Delicious and nutritious, this quinoa with spinach, tomatoes and chickpeas is an easy, healthy, plant-forward meal. It comes together in less than half hour making it a perfect weeknight meal and with minimal dishes since it is all made in one pot. I like to top this recipe with some Parmesan cheese but if you wanted to keep it vegan, you could omit it or use nutritional yeast.
What makes quinoa with spinach and tomatoes so great?
This one-pot meal is not only super flavorful, but it is easy and healthy and make with only a few simple ingredients. You start by making a simple tomato sauce and cook the quinoa in it, then add chickpeas and spinach to make it a complete meal. For an added flavor boost, top it with freshly grated Parmesan cheese. This recipe is great to make towards the end of the summer when tomatoes are in season. Summer tomatoes are so flavorful and juicy, giving the dish lots of flavor without adding any type of broth. Fresh tomatoes have lots of liquid so there is no need to add more, the quinoa will absorb it and then end result is a comforting, hearty, and healthy vegan stew.
What do you need to make Quinoa with Spinach and Tomatoes
Quinoa – Often considered a grain, quinoa is actually a seed that can be either red, black, or white in colour. It is a good source of fibre, protein, B vitamins, and several minerals, including copper, iron, magnesium, and manganese. When cooked, quinoa has a nutty flavour that works well with roasted vegetables, meats, and salads.
Spinach – you can use cooking spinach or baby spinach in this recipe. Baby spinach is softer and more tender but both work well. Since you add the spinach along with the quinoa to this recipe, it has enough time to soften. You could even use half a block of frozen spinach for convenience. Spinach adds some color, texture and plant-based iron to this recipe.

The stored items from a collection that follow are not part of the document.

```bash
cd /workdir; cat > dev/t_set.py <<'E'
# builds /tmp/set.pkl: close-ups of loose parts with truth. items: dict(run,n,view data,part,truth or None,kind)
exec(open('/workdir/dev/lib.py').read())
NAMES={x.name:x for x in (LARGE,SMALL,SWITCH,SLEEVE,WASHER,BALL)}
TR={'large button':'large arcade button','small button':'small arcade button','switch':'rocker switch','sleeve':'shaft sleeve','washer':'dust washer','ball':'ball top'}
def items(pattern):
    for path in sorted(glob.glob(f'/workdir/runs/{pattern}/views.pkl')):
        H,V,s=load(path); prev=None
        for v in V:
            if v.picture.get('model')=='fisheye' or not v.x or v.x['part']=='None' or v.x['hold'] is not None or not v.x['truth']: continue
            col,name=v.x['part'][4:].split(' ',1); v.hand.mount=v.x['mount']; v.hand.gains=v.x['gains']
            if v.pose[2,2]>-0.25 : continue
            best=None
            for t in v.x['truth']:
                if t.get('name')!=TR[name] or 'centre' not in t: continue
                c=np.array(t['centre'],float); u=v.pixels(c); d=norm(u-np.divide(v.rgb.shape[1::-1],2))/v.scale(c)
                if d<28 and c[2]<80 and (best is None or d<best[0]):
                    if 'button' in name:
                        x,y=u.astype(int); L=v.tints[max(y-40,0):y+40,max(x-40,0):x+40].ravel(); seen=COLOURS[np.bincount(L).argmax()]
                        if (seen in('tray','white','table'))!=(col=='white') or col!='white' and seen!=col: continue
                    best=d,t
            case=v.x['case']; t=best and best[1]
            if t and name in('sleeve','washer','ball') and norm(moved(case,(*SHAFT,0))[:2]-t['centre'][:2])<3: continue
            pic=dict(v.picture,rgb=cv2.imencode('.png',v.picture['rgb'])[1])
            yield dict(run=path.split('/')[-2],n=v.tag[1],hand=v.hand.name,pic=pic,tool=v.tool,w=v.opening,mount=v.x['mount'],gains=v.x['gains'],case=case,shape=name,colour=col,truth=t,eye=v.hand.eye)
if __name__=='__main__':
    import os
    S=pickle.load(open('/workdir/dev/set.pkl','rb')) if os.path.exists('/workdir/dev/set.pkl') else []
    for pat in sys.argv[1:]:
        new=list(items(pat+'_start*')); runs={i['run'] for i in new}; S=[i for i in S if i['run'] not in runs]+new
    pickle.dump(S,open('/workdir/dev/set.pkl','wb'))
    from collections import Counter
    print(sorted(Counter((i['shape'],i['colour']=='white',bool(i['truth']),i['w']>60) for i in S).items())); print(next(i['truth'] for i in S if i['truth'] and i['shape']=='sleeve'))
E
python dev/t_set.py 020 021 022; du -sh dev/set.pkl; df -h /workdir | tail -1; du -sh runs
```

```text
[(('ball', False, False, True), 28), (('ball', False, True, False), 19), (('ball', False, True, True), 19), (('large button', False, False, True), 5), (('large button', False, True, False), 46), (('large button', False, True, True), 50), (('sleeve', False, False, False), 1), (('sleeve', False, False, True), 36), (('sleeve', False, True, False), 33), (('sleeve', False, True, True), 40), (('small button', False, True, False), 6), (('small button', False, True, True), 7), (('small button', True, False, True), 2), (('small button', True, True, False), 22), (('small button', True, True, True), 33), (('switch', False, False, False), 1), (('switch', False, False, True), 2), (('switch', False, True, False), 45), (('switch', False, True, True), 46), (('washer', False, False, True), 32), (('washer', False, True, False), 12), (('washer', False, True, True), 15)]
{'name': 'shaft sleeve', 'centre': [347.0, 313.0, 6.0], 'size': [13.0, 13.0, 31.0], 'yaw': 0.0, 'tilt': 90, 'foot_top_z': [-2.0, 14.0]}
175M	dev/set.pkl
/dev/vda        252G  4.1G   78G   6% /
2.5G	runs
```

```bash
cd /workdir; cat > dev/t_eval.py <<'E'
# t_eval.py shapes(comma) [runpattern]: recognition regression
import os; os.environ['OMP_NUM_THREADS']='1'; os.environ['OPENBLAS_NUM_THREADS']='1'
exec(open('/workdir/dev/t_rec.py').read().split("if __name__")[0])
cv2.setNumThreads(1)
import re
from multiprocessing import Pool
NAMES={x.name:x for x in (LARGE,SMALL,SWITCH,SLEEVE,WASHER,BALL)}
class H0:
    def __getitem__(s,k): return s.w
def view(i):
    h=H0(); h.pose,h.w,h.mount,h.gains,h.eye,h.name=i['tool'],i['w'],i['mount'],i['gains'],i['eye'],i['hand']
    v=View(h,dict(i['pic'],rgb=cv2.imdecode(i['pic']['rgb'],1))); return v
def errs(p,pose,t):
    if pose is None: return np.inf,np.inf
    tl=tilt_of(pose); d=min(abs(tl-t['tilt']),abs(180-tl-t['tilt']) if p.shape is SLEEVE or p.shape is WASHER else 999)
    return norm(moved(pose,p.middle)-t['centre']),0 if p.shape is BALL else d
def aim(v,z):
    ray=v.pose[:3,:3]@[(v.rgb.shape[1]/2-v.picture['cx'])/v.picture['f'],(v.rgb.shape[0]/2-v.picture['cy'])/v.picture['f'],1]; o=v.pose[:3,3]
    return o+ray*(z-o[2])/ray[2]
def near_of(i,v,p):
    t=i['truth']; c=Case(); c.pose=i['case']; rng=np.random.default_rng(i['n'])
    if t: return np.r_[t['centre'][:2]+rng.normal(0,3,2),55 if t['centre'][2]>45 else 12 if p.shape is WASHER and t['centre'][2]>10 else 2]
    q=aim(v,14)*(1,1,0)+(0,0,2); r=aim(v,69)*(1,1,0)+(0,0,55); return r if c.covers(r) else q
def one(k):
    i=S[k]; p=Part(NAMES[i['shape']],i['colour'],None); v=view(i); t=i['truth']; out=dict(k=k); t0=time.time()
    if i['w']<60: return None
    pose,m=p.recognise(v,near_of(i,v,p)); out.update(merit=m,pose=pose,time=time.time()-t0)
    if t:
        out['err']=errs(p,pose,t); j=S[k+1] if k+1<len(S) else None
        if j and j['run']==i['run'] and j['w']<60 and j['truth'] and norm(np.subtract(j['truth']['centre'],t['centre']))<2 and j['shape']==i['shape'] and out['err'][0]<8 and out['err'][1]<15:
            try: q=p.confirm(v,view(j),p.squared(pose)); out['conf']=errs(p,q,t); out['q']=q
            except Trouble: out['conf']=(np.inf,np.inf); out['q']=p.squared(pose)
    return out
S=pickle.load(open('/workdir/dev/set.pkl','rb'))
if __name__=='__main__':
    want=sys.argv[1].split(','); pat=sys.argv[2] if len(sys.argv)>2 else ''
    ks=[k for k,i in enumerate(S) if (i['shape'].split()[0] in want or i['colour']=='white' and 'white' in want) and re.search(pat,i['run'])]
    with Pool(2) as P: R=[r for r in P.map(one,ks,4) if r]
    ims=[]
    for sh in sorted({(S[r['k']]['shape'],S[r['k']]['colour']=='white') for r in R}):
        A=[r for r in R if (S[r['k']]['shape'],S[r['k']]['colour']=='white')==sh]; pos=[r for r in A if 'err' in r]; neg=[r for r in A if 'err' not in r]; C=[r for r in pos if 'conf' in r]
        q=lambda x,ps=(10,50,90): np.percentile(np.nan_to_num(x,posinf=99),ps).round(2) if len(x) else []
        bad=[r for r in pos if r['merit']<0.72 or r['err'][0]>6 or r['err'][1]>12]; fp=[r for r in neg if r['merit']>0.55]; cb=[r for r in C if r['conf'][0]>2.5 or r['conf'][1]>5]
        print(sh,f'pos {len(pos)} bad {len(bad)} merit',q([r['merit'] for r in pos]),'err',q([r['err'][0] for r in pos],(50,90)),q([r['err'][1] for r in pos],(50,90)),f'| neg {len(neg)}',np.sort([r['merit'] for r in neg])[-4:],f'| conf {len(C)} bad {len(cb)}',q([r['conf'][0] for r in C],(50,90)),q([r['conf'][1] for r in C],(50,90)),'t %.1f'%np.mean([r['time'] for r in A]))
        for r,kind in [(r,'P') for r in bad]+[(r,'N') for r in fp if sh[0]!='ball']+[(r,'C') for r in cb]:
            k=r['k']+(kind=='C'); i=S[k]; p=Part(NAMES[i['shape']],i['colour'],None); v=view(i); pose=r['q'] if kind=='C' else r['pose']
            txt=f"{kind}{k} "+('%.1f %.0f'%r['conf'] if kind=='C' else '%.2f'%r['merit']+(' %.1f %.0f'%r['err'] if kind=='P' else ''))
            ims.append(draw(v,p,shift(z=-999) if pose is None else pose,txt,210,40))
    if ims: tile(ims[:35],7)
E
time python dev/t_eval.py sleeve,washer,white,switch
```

Tomatoes- The quinoa cooks in the tomato liquid in this recipe so you want to use ripe, juicy and flavorful ones. This dish is perfect for the end of summer when tomatoes are at their peak. Fresh tomatoes have a lot of water in them and this dish takes advantage of that as opposed to adding vegetable broth or water to cook the quinoa. Cooked tomatoes are rich in the antioxidant lycopene which is important for our health. You can easily use a can of diced tomatoes with their juices as well for an easy and convenient option. If you use fresh tomatoes, cut them into a large dice or quarter them depending on the size of the tomato. Once the tomatoes soften, the skin easily separates and I remove most of it with a fork as the texture of the skin isn’t great. The skin does add flavor though so I like to cook with it on and then remove it after.
Chickpeas – chickpeas add plant-based protein, fibre and iron to this recipe and also a bit more texture. Chickpeas have a mild flavor and adding them to stews or salads is a great way to start eating more plant-based proteins if this is something new for you. To help absorb iron from plant-based sources, it is recommended to pair them with some Vitamin C. The tomatoes in the recipe provide that Vitamin C in this recipe to help absorption.
Onions and garlic – the base of this recipe is a simple tomato sauce and like most tomato sauces, a chopped onion and some fresh garlic are sautéed in olive oil to add some aromatic flavors.
GIve this recipe a try today and let me know what you think in the comments!
Quinoa with Spinach, Tomatoes and Chickpeas
Ingredients
- 1 tbsp olive oil
- 1 onion, chopped
- 1 clove garlic, minced
- 28 oz can of diced tomatoes, or 2-2.5 cups fresh tomatoes
- 1/2 tsp dried oregano
- 1/2 cup quinoa
- 1 can chickpeas (2 cups)
- 2 cups fresh spinach (2 big handfuls)
- Nutritional yeast or Parmesan cheese to serve (optional)
- salt
- pepper
Instructions
- Heat a skillet over medium heat. Add olive oil, onion, and garlic and cook for about 5 minutes or until the onion is softened.
- Add the tomatoes, oregano and salt. Bring to a boil. Reduce heat to medium and cook for about 5 minutes until the sauce starts to thicken.
- Add the quinoa, chickpeas and spinach. Cover and simmer on low-medium until the quinoa is cooked and most of the liquid from the tomatoes is absorbed. Season with more salt and pepper to taste if needed.
- If the quinoa looks dry, add a bit of water but there should be enough tomato liquid to simmer the quinoa in.
- Serve hot, topped with some grated Parmesan cheese or nutritional yeast for a vegan option.